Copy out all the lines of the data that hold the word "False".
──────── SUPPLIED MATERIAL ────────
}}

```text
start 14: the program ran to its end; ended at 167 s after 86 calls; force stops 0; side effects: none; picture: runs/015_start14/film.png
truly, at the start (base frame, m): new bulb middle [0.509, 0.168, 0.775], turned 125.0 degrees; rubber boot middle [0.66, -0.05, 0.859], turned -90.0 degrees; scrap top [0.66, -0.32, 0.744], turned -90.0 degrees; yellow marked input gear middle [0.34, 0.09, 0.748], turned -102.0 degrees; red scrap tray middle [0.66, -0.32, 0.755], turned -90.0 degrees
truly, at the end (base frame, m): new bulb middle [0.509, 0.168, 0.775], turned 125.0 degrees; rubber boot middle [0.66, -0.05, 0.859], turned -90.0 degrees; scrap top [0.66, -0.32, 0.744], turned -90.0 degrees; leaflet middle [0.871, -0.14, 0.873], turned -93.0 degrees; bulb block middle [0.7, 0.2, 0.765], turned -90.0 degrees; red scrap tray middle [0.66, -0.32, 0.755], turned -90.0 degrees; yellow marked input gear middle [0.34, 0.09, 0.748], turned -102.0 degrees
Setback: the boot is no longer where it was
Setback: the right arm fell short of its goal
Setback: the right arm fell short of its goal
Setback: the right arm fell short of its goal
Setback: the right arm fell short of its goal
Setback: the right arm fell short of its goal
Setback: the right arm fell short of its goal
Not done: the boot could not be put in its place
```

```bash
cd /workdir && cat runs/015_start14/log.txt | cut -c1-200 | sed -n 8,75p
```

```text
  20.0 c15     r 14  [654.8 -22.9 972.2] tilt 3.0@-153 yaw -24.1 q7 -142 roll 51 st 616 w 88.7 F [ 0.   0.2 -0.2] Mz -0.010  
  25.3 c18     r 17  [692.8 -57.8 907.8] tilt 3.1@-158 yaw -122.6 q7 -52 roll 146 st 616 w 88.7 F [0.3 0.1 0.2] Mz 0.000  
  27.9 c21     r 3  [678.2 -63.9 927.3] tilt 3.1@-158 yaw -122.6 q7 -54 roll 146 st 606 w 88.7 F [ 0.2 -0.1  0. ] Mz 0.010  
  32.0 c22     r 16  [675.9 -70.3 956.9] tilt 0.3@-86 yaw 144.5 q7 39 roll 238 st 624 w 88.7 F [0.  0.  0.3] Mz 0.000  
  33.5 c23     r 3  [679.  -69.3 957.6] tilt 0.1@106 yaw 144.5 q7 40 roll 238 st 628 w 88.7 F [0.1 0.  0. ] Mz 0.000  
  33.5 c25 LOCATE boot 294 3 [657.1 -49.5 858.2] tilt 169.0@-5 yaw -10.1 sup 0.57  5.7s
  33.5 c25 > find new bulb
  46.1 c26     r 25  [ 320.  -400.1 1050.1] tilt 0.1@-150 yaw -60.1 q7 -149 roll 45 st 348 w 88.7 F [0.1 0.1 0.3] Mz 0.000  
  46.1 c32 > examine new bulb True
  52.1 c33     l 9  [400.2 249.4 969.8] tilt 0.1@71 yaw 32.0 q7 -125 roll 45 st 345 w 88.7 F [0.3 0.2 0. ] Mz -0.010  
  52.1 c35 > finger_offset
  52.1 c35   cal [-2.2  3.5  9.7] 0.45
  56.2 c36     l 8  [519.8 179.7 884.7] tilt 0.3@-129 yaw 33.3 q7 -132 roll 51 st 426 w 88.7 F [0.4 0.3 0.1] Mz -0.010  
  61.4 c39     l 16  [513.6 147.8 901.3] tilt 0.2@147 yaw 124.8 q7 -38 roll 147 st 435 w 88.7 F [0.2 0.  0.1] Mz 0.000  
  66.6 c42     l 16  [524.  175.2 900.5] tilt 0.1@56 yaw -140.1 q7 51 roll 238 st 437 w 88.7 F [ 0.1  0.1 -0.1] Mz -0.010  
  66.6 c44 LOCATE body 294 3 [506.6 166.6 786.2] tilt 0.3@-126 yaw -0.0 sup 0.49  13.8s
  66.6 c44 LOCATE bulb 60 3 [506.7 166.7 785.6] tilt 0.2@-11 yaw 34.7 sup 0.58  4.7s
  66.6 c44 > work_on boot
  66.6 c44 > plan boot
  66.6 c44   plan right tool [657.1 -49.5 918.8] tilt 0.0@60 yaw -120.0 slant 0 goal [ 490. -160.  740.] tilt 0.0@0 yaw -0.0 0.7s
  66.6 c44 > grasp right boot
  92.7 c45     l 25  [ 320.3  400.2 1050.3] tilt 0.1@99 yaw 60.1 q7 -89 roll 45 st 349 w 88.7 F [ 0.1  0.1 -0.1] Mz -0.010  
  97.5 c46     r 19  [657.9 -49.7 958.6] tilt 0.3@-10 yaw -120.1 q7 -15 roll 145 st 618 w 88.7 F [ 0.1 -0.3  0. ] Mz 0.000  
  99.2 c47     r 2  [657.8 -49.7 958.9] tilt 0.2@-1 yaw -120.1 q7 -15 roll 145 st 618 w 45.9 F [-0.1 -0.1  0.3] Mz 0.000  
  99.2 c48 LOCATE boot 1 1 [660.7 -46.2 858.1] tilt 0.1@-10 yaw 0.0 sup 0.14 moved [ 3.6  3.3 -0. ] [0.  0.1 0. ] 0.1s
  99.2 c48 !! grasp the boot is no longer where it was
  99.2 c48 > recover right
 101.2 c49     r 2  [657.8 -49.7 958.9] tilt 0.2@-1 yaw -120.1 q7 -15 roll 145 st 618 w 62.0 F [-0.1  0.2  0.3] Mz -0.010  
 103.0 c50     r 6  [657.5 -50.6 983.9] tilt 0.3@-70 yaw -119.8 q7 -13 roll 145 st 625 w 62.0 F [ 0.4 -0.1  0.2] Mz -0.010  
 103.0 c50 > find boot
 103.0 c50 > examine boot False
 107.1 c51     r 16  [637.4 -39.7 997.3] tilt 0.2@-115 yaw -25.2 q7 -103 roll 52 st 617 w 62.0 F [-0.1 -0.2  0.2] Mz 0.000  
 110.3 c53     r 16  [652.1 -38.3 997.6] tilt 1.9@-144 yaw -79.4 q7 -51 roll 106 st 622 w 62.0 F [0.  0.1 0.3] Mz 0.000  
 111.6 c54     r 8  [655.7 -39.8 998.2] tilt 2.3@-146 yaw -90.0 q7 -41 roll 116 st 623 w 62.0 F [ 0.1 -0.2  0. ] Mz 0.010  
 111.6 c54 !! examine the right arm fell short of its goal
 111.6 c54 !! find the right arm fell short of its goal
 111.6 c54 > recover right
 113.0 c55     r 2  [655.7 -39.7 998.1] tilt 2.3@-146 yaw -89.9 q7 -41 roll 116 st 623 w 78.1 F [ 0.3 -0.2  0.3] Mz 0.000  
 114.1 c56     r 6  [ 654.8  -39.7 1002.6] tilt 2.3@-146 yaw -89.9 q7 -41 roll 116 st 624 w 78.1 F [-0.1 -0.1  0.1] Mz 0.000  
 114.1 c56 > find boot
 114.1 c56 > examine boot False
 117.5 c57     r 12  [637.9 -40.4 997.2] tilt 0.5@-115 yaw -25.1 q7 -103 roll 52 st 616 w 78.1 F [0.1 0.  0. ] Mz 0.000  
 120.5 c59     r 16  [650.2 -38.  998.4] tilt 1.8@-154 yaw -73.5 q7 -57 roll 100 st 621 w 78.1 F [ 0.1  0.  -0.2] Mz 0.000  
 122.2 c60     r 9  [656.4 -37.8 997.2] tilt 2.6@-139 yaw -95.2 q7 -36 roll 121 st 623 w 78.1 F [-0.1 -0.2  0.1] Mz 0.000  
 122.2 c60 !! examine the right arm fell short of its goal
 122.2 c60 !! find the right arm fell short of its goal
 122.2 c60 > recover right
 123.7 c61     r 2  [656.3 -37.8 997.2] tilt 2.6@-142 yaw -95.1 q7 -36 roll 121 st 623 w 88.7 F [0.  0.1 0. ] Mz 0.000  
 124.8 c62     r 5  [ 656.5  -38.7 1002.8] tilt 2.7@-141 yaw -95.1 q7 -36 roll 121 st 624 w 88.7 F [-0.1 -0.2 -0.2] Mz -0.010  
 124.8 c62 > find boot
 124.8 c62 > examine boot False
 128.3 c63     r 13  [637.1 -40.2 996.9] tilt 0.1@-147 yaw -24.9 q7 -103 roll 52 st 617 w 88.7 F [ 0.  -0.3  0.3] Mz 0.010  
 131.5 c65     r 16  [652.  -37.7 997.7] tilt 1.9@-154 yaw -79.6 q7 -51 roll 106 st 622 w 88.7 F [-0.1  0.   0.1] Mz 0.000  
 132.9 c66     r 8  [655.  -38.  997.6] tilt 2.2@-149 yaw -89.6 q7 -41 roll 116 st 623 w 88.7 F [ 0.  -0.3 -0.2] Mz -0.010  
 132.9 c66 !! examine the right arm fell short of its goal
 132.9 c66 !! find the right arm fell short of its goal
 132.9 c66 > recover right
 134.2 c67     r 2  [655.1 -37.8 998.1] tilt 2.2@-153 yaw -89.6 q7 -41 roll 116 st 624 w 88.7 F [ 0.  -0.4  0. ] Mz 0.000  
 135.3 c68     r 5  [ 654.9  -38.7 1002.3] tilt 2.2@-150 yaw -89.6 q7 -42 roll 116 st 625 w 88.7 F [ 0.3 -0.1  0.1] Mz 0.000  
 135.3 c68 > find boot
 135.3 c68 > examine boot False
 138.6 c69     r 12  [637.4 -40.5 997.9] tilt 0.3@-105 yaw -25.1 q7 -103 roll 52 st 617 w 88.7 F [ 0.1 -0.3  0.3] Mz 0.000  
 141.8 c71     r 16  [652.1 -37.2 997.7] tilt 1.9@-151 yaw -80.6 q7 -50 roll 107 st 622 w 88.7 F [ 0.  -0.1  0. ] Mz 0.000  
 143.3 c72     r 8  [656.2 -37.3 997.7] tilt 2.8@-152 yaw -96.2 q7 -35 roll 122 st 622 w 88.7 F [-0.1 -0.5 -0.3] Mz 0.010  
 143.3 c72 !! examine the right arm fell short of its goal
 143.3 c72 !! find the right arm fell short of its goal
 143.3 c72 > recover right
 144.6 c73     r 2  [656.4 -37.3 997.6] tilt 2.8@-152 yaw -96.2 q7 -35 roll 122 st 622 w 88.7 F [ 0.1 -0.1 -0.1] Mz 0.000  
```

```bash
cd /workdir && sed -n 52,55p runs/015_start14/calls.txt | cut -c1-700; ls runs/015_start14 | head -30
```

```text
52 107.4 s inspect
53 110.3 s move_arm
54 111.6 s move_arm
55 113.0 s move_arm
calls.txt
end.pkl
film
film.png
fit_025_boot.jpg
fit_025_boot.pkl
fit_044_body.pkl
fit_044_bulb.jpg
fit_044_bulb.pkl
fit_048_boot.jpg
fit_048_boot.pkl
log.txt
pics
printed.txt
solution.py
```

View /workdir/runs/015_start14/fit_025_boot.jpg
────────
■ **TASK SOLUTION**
 103.0 c50 > examine boot False
 114.1 c56 > examine boot False
 124.8 c62 > examine boot False
 135.3 c68 > examine boot False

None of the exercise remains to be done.